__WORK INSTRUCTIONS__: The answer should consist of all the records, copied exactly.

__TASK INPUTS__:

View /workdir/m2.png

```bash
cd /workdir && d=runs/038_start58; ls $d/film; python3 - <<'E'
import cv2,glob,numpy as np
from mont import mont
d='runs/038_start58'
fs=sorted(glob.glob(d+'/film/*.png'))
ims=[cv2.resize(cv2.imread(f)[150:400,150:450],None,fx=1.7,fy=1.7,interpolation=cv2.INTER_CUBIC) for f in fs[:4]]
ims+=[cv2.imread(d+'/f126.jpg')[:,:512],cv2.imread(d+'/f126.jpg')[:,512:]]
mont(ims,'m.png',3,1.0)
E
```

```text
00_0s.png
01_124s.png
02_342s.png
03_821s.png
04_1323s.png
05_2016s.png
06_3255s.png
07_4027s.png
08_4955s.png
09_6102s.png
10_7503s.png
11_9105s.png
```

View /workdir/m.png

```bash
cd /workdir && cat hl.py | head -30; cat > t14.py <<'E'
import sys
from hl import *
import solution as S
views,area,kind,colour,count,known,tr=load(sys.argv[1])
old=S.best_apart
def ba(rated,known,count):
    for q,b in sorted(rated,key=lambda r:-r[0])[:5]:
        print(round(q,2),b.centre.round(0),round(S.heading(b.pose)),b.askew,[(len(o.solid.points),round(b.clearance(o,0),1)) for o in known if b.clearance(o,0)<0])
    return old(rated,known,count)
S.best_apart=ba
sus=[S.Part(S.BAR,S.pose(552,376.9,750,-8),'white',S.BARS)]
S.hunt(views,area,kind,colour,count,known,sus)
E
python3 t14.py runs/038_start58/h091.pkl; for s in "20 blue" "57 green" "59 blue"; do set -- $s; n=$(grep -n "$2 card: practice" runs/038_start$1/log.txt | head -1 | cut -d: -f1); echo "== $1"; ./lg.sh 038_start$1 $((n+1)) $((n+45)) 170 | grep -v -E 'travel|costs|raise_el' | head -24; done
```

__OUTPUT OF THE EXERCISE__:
View /workdir/m2.png

```bash
cd /workdir && d=runs/038_start58; ls $d/film; python3 - <<'E'
import cv2,glob,numpy as np
from mont import mont
d='runs/038_start58'
fs=sorted(glob.glob(d+'/film/*.png'))
ims=[cv2.resize(cv2.imread(f)[150:400,150:450],None,fx=1.7,fy=1.7,interpolation=cv2.INTER_CUBIC) for f in fs[:4]]
ims+=[cv2.imread(d+'/f126.jpg')[:,:512],cv2.imread(d+'/f126.jpg')[:,512:]]
mont(ims,'m.png',3,1.0)
E
```

```text
00_0s.png
01_124s.png
02_342s.png
03_821s.png
04_1323s.png
05_2016s.png
06_3255s.png
07_4027s.png
08_4955s.png
09_6102s.png
10_7503s.png
11_9105s.png
```

View /workdir/m.png

```bash
cd /workdir && cat hl.py | head -30; cat > t14.py <<'E'
import sys
from hl import *
import solution as S
views,area,kind,colour,count,known,tr=load(sys.argv[1])
old=S.best_apart
def ba(rated,known,count):
    for q,b in sorted(rated,key=lambda r:-r[0])[:5]:
        print(round(q,2),b.centre.round(0),round(S.heading(b.pose)),b.askew,[(len(o.solid.points),round(b.clearance(o,0),1)) for o in known if b.clearance(o,0)<0])
    return old(rated,known,count)
S.best_apart=ba
sus=[S.Part(S.BAR,S.pose(552,376.9,750,-8),'white',S.BARS)]
S.hunt(views,area,kind,colour,count,known,sus)
E
python3 t14.py runs/038_start58/h091.pkl; for s in "20 blue" "57 green" "59 blue"; do set -- $s; n=$(grep -n "$2 card: practice" runs/038_start$1/log.txt | head -1 | cut -d: -f1); echo "== $1"; ./lg.sh 038_start$1 $((n+1)) $((n+45)) 170 | grep -v -E 'travel|costs|raise_el' | head -24; done
```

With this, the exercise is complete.